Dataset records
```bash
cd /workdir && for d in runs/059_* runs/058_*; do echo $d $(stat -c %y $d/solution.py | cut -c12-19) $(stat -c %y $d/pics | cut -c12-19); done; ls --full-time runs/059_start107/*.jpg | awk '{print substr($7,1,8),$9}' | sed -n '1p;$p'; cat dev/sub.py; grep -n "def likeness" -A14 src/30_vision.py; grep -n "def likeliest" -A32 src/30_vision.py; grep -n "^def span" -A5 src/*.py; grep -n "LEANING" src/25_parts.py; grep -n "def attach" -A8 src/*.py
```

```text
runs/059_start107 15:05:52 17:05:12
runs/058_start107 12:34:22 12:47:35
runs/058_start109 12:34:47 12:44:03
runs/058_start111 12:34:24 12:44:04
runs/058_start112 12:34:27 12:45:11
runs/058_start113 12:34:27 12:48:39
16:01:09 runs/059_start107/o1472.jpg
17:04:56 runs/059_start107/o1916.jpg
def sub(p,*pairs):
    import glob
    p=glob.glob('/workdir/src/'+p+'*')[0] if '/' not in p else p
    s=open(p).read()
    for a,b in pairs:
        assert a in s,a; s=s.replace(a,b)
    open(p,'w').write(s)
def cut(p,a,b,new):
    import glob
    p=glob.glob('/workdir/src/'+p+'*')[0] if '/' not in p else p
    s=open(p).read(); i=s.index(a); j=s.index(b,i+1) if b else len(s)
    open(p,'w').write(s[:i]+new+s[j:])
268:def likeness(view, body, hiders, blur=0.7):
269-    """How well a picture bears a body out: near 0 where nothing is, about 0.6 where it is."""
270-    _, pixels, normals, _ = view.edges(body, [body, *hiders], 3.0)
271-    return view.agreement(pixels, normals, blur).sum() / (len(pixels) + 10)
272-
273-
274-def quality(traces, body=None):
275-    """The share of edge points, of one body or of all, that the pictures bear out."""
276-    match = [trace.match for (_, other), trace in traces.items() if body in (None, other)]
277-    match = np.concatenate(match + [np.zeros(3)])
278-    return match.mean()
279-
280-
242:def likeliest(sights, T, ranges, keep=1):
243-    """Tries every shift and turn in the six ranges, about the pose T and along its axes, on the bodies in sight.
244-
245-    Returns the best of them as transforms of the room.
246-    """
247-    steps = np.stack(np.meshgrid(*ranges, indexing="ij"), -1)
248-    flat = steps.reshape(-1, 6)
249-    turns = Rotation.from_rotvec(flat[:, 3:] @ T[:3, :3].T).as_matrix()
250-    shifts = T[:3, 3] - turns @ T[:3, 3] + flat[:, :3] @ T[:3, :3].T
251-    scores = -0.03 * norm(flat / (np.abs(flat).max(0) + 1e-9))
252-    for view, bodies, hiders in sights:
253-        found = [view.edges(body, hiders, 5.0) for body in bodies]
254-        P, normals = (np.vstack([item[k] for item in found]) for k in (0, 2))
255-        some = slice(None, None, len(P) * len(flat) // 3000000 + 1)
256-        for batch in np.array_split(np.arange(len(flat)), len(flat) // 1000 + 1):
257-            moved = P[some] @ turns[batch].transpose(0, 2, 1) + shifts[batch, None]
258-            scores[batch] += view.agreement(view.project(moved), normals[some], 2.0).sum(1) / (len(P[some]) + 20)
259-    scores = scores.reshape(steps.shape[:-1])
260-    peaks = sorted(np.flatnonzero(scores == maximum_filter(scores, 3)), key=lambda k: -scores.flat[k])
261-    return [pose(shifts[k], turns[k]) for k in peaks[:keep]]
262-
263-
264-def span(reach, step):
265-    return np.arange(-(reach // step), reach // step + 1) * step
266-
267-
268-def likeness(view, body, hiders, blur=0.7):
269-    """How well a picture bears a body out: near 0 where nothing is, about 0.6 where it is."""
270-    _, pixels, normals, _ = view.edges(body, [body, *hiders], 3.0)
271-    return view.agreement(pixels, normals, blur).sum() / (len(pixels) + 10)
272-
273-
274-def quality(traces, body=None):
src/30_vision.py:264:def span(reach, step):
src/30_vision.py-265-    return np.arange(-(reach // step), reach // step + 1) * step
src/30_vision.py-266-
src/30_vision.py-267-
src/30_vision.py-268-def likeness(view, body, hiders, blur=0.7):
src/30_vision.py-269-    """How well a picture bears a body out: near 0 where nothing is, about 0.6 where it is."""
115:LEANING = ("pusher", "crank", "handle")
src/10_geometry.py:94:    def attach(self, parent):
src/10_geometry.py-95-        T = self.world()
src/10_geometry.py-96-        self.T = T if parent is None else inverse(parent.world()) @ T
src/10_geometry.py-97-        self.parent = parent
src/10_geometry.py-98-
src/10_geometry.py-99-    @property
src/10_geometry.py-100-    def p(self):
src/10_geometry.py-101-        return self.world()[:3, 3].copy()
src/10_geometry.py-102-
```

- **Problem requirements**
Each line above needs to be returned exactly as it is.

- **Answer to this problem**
```bash
cd /workdir && for d in runs/059_* runs/058_*; do echo $d $(stat -c %y $d/solution.py | cut -c12-19) $(stat -c %y $d/pics | cut -c12-19); done; ls --full-time runs/059_start107/*.jpg | awk '{print substr($7,1,8),$9}' | sed -n '1p;$p'; cat dev/sub.py; grep -n "def likeness" -A14 src/30_vision.py; grep -n "def likeliest" -A32 src/30_vision.py; grep -n "^def span" -A5 src/*.py; grep -n "LEANING" src/25_parts.py; grep -n "def attach" -A8 src/*.py
```

```text
runs/059_start107 15:05:52 17:05:12
runs/058_start107 12:34:22 12:47:35
runs/058_start109 12:34:47 12:44:03
runs/058_start111 12:34:24 12:44:04
runs/058_start112 12:34:27 12:45:11
runs/058_start113 12:34:27 12:48:39
16:01:09 runs/059_start107/o1472.jpg
17:04:56 runs/059_start107/o1916.jpg
def sub(p,*pairs):
    import glob
    p=glob.glob('/workdir/src/'+p+'*')[0] if '/' not in p else p
    s=open(p).read()
    for a,b in pairs:
        assert a in s,a; s=s.replace(a,b)
    open(p,'w').write(s)
def cut(p,a,b,new):
    import glob
    p=glob.glob('/workdir/src/'+p+'*')[0] if '/' not in p else p
    s=open(p).read(); i=s.index(a); j=s.index(b,i+1) if b else len(s)
    open(p,'w').write(s[:i]+new+s[j:])
268:def likeness(view, body, hiders, blur=0.7):
269-    """How well a picture bears a body out: near 0 where nothing is, about 0.6 where it is."""
270-    _, pixels, normals, _ = view.edges(body, [body, *hiders], 3.0)
271-    return view.agreement(pixels, normals, blur).sum() / (len(pixels) + 10)
272-
273-
274-def quality(traces, body=None):
275-    """The share of edge points, of one body or of all, that the pictures bear out."""
276-    match = [trace.match for (_, other), trace in traces.items() if body in (None, other)]
277-    match = np.concatenate(match + [np.zeros(3)])
278-    return match.mean()
279-
280-
242:def likeliest(sights, T, ranges, keep=1):
243-    """Tries every shift and turn in the six ranges, about the pose T and along its axes, on the bodies in sight.
244-
245-    Returns the best of them as transforms of the room.
246-    """
247-    steps = np.stack(np.meshgrid(*ranges, indexing="ij"), -1)
248-    flat = steps.reshape(-1, 6)
249-    turns = Rotation.from_rotvec(flat[:, 3:] @ T[:3, :3].T).as_matrix()
250-    shifts = T[:3, 3] - turns @ T[:3, 3] + flat[:, :3] @ T[:3, :3].T
251-    scores = -0.03 * norm(flat / (np.abs(flat).max(0) + 1e-9))
252-    for view, bodies, hiders in sights:
253-        found = [view.edges(body, hiders, 5.0) for body in bodies]
254-        P, normals = (np.vstack([item[k] for item in found]) for k in (0, 2))
255-        some = slice(None, None, len(P) * len(flat) // 3000000 + 1)
256-        for batch in np.array_split(np.arange(len(flat)), len(flat) // 1000 + 1):
257-            moved = P[some] @ turns[batch].transpose(0, 2, 1) + shifts[batch, None]
258-            scores[batch] += view.agreement(view.project(moved), normals[some], 2.0).sum(1) / (len(P[some]) + 20)
259-    scores = scores.reshape(steps.shape[:-1])
260-    peaks = sorted(np.flatnonzero(scores == maximum_filter(scores, 3)), key=lambda k: -scores.flat[k])
261-    return [pose(shifts[k], turns[k]) for k in peaks[:keep]]
262-
263-
264-def span(reach, step):
265-    return np.arange(-(reach // step), reach // step + 1) * step
266-
267-
268-def likeness(view, body, hiders, blur=0.7):
269-    """How well a picture bears a body out: near 0 where nothing is, about 0.6 where it is."""
270-    _, pixels, normals, _ = view.edges(body, [body, *hiders], 3.0)
271-    return view.agreement(pixels, normals, blur).sum() / (len(pixels) + 10)
272-
273-
274-def quality(traces, body=None):
src/30_vision.py:264:def span(reach, step):
src/30_vision.py-265-    return np.arange(-(reach // step), reach // step + 1) * step
src/30_vision.py-266-
src/30_vision.py-267-
src/30_vision.py-268-def likeness(view, body, hiders, blur=0.7):
src/30_vision.py-269-    """How well a picture bears a body out: near 0 where nothing is, about 0.6 where it is."""
115:LEANING = ("pusher", "crank", "handle")
src/10_geometry.py:94:    def attach(self, parent):
src/10_geometry.py-95-        T = self.world()
src/10_geometry.py-96-        self.T = T if parent is None else inverse(parent.world()) @ T
src/10_geometry.py-97-        self.parent = parent
src/10_geometry.py-98-
src/10_geometry.py-99-    @property
src/10_geometry.py-100-    def p(self):
src/10_geometry.py-101-        return self.world()[:3, 3].copy()
src/10_geometry.py-102-
```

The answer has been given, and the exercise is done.